As Dafoe mounts his excursions into the wilderness, searching for any sign of his inconceivably rare prey, The Hunter cuts loose from its plot, which is all to the good. The movie’s most engrossing sequences are wordless and often near-silent, simply Dafoe negotiating his environment, making traps from wound wire and bent branches and gutting the small animals he catches for further study. The interactions are also terse at his temporary home base, a rented room in the house of a family whose patriarch disappeared some months before. Mom Frances O’Connor emerges from her bedroom only briefly, leaving Dafoe to converse with her mute son.

Whether the boy’s inability to speak is congenital or a response to his father’s absence is never explained, because his place is almost purely archetypal.

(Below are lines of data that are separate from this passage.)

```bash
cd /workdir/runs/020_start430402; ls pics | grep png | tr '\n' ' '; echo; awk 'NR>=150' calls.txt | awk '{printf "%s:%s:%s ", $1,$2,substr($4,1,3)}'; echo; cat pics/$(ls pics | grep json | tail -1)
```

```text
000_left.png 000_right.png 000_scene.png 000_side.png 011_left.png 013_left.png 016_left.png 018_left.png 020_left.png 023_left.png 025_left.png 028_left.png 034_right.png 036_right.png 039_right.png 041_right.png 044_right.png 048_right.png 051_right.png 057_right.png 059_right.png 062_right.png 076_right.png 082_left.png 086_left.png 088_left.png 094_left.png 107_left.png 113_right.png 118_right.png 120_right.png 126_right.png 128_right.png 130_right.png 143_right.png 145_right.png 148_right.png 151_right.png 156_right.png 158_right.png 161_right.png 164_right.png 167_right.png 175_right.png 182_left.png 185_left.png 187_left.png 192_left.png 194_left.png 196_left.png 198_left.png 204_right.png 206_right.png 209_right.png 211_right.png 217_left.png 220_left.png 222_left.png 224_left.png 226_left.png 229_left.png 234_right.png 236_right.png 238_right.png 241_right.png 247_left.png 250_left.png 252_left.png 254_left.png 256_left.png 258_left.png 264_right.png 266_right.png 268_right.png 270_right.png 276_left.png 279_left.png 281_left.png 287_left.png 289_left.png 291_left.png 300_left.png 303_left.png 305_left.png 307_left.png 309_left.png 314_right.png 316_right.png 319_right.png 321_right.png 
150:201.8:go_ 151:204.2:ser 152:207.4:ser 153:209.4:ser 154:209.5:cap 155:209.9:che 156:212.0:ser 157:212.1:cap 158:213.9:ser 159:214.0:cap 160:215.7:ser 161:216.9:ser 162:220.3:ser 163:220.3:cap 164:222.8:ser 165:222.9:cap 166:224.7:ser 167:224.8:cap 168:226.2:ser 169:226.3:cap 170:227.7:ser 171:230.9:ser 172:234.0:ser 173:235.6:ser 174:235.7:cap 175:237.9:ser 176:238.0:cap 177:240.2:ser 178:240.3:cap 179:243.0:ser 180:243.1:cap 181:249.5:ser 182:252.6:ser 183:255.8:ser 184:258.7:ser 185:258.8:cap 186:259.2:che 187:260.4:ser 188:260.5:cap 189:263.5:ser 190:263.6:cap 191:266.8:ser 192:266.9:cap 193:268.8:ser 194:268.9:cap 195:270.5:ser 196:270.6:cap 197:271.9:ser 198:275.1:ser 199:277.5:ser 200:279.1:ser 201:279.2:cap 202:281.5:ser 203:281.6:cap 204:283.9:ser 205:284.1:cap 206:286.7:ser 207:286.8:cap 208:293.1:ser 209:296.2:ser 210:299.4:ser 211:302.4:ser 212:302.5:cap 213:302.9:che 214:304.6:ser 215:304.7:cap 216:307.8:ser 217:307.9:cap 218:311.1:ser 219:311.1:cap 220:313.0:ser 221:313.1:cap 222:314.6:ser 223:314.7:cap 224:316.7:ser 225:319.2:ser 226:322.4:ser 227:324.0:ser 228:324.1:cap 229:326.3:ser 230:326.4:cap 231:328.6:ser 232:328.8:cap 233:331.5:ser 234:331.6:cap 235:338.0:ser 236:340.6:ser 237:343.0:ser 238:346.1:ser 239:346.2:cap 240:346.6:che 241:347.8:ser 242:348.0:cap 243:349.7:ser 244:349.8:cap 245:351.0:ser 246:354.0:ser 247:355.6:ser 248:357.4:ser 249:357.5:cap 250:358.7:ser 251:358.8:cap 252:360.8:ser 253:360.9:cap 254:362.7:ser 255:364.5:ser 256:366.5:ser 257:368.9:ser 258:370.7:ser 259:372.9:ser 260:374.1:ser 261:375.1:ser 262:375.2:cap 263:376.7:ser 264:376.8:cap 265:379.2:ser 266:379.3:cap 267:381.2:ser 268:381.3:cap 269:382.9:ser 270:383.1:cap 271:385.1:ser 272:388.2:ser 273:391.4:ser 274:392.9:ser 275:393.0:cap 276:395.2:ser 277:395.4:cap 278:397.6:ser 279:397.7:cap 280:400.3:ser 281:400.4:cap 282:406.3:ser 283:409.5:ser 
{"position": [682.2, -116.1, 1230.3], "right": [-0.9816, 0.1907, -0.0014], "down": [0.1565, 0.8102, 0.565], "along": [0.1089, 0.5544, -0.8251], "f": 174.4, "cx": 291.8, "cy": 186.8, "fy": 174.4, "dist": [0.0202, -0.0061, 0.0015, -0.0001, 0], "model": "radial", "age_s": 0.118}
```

It’s tempting to trace the movie’s problems back to the source novel by Julia Leigh, whose 2011 film Sleeping Beauty shows a fatal weakness for undigested symbolism, especially once the exigencies of drama take hold in the home stretch. When nothing’s happening, The Hunter is engrossing. Dafoe invests every action with a sense of purpose (not, thankfully, the same thing as meaning), to the extent that viewers would likely turn up to watch him peel potatoes, Jeanne Dielman-style. But the movie fumbles badly when it’s time to turn those actions toward resolution, forcing an ending that seems both arbitrary and cruel. At under 80 minutes, the movie is terse enough that it could do without trumped-up events.